Identification of steroid biosynthetic defects in genotype-proven heterozygote individuals with 17α-hydroxylase/17,20-lyase deficiency
10.3760/cma.j.issn.1000-6699.2010.08.002
- VernacularTitle:基因型明确的17 α-羟化酶/17,20-裂解酶缺陷症杂合子肾上腺皮质功能的研究
- Author:
Jie QIAO
;
Bingli LIU
;
Jun LIANG
;
Xia CHEN
;
Chunlin ZUO
;
Yanyun GU
;
Jing GONG
;
Jinfeng TANG
;
Yixin WU
;
Yan JIN
;
Yingli LU
;
Wanling WU
;
Huaidong SONG
;
Mingdao CHEN
- Publication Type:Journal Article
- Keywords:
Adrenal glands;
Steroid;
P450c17 deficiency;
Heterozygous;
CYP17A1 gene;
Mutation
- From:
Chinese Journal of Endocrinology and Metabolism
2010;26(8):633-638
- CountryChina
- Language:Chinese
-
Abstract:
Objective To investigate the adrenal steroidogenic function in genotype-proven heterozygotes carrying mutations in CYP17A1 gene in vivo. Methods Eight patients and 14 family members from 5 families with 17-hydroxylase/17,20-lyase deficiency (17OHD) were recruited.
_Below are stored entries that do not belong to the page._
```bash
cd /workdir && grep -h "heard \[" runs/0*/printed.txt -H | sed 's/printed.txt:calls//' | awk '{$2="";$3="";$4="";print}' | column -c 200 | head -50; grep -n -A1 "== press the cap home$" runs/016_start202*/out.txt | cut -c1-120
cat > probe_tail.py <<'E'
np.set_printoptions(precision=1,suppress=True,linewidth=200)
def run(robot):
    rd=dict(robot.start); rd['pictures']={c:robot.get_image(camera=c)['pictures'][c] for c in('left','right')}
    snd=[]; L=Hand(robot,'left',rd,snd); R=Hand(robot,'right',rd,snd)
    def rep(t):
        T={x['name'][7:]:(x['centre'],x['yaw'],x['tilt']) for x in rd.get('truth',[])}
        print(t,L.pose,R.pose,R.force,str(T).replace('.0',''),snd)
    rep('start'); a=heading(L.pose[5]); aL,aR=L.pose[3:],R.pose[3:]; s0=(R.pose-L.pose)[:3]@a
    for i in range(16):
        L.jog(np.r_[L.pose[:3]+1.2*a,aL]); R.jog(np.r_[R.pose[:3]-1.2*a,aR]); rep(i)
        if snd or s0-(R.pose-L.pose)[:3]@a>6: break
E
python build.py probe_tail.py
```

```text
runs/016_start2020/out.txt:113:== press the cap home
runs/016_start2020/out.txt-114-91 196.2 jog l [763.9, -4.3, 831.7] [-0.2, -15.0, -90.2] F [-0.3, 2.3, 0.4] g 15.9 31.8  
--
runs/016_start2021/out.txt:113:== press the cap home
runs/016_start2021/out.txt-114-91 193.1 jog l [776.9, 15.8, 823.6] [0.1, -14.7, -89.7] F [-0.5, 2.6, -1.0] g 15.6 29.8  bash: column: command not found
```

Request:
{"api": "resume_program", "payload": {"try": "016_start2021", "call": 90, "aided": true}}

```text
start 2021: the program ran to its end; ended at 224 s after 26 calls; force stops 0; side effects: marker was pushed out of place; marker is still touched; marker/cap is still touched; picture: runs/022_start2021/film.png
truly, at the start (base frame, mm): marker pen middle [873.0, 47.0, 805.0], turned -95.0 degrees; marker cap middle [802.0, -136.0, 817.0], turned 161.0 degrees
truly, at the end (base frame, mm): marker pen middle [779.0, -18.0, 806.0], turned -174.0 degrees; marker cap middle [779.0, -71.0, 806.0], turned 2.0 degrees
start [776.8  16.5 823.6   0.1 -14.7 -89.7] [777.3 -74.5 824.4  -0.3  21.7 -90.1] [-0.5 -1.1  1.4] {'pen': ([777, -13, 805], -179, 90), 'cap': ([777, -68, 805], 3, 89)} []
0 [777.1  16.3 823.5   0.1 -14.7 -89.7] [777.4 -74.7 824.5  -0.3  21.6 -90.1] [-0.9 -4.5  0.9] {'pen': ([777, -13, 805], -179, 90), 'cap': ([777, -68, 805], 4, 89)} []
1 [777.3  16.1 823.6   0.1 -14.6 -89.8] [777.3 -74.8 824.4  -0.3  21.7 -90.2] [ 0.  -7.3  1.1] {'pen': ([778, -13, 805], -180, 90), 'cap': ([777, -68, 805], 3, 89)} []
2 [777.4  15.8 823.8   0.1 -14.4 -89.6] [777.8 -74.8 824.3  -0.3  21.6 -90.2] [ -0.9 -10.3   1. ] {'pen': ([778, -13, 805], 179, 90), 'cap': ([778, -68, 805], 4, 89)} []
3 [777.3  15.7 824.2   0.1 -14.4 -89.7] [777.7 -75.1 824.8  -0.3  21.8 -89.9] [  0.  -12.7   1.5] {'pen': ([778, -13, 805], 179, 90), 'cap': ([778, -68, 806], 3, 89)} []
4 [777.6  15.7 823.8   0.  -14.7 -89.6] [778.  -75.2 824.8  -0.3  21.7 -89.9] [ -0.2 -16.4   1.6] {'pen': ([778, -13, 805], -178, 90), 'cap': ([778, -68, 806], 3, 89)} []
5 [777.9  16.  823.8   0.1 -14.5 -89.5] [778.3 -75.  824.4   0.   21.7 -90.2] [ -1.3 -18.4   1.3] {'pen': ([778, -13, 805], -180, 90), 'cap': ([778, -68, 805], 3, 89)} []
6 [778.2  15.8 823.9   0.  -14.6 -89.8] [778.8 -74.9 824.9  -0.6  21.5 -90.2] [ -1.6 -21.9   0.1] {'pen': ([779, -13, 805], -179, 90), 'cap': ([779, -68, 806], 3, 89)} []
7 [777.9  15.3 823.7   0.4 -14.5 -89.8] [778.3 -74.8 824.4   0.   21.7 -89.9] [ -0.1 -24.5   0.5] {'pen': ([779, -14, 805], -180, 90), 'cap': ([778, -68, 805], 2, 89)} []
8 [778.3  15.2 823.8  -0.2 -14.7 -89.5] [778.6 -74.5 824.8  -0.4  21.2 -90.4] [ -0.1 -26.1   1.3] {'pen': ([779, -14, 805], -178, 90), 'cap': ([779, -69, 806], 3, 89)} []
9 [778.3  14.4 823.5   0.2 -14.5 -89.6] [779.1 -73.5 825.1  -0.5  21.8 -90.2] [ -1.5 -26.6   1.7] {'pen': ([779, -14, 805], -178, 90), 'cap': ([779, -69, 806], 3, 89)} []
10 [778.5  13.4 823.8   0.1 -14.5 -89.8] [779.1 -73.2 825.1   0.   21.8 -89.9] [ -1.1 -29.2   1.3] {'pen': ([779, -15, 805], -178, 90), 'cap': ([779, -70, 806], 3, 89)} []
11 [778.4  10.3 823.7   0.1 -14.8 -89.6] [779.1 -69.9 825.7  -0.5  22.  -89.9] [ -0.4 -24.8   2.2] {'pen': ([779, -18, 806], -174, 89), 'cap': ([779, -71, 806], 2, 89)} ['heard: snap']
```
The mutations of the CYP17A1 gene in these individuals were screened by direct sequencing of PCR products. The hormonal response to ACTH was evaluated in the 14 genotype-proven carriers and 45 age- and sex-matched normal subjects. Results Three mutations were found in 5 unrelated families. 14 carriers with CYP17A1 mutation were identified, including 7 heterozygotes with D487_F489del, 6 with Y329fs, and 1 for H373L. Compared to the normal subjects, the carriers exhibited lower basal and ACTH-stimulated cortisol levels, but higher ACTH-stimulated corticosterone level. The ratios of corticosterone to cortisol in the genotype-proven heterozygotes were higher than those of normal individuals at baseline and following ACTH-stimulation. Similarly, progesterone level and ratios of progesterone to 17-hydroxyprogesterone in the male heterozygotes were also higher than that of normal individuals before and after stimulation. No significant differences were observed in the hormone levels between two genotypes (D487_F489del vs Y329fs). Conclusions Genotype-proven carriers of 17OHD without apparent clinical symptoms exhibit decreased enzyme activity,analogous to mildly impaired adrenal 21-hydroxylase activity in the carriers of CYP21 A2 gene mutation.